WASHINGTON -- Consumers should stop using Zicam Cold Remedy nasal gel and related products because they can permanently damage the sense of smell, federal health regulators said Tuesday.

The over-the-counter products contain zinc, an ingredient scientists say may damage nerves in the nose needed for smell. The other products affected by the Food and Drug Administration's announcement are adult and kid-size Zicam Cold Remedy Nasal Swabs.

The FDA says about 130 consumers have reported a loss of smell after using Matrixx Initiatives' Zicam products since 1999. Shares of the Scottsdale, Ariz.-based company plunged to a 52-week low after the FDA announcement, losing more than half their value.

"Loss of the sense of smell is potentially life threatening and may be permanent," said Dr. Charles Lee, of FDA's compliance division. "People without the sense of smell may not be able to detect dangerous life situations, such as gas leaks or something burning in the house."

Matrixx defended the safety of its products, but said it may remove them from the market.

The FDA said Zicam Cold Remedy was never formally approved because it is part of a small group of remedies that are not required to undergo federal review before launching. Known as homeopathic products, the formulations often contain herbs, minerals and flowers.

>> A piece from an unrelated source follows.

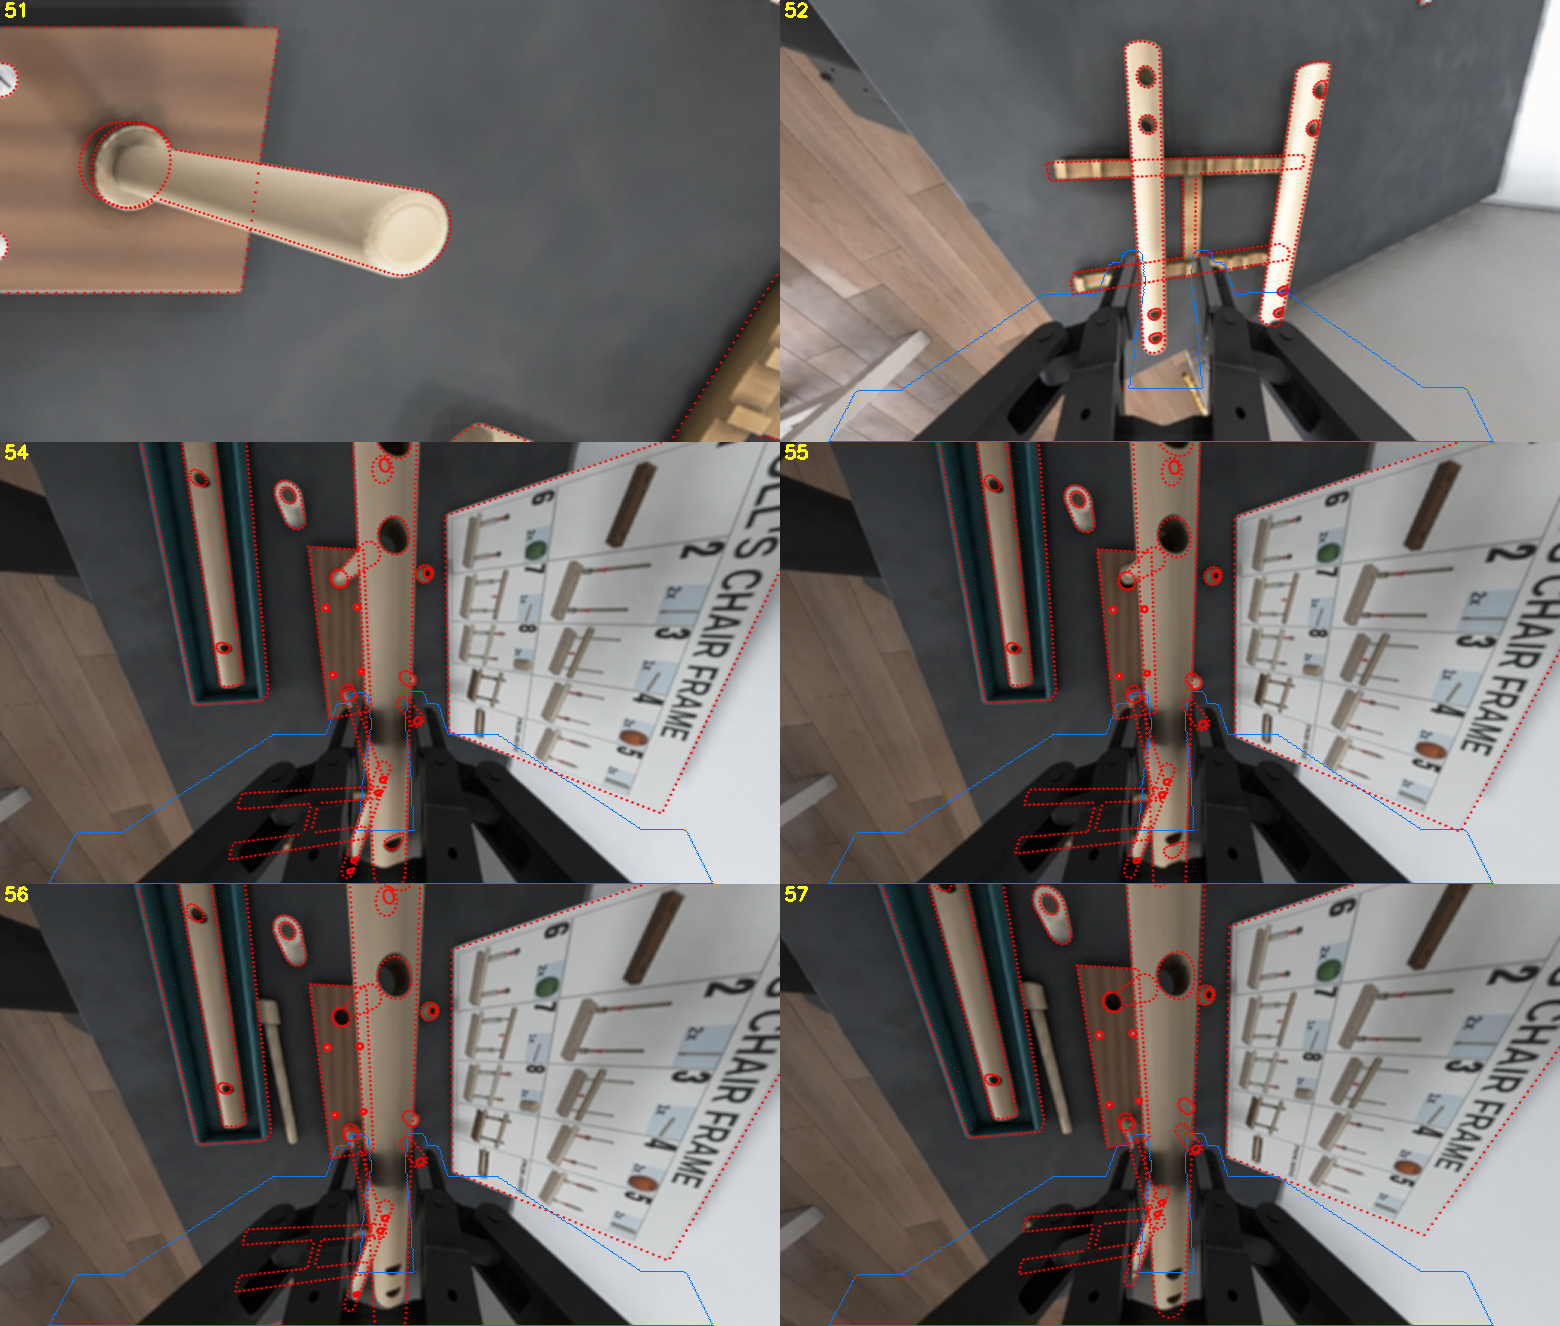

A warning letter issued to Matrixx on Tuesday asked the company to stop marketing its zinc-based products, but the agency did not issue a formal recall. Instead, regulators said Matrixx would have to submit safety and effectiveness data on the drug.

"The next step, if they wish to continue marketing Zicam intranasal zinc products, is for them to come in and seek FDA approval," said Deborah Autor, director of FDA's drug compliance division.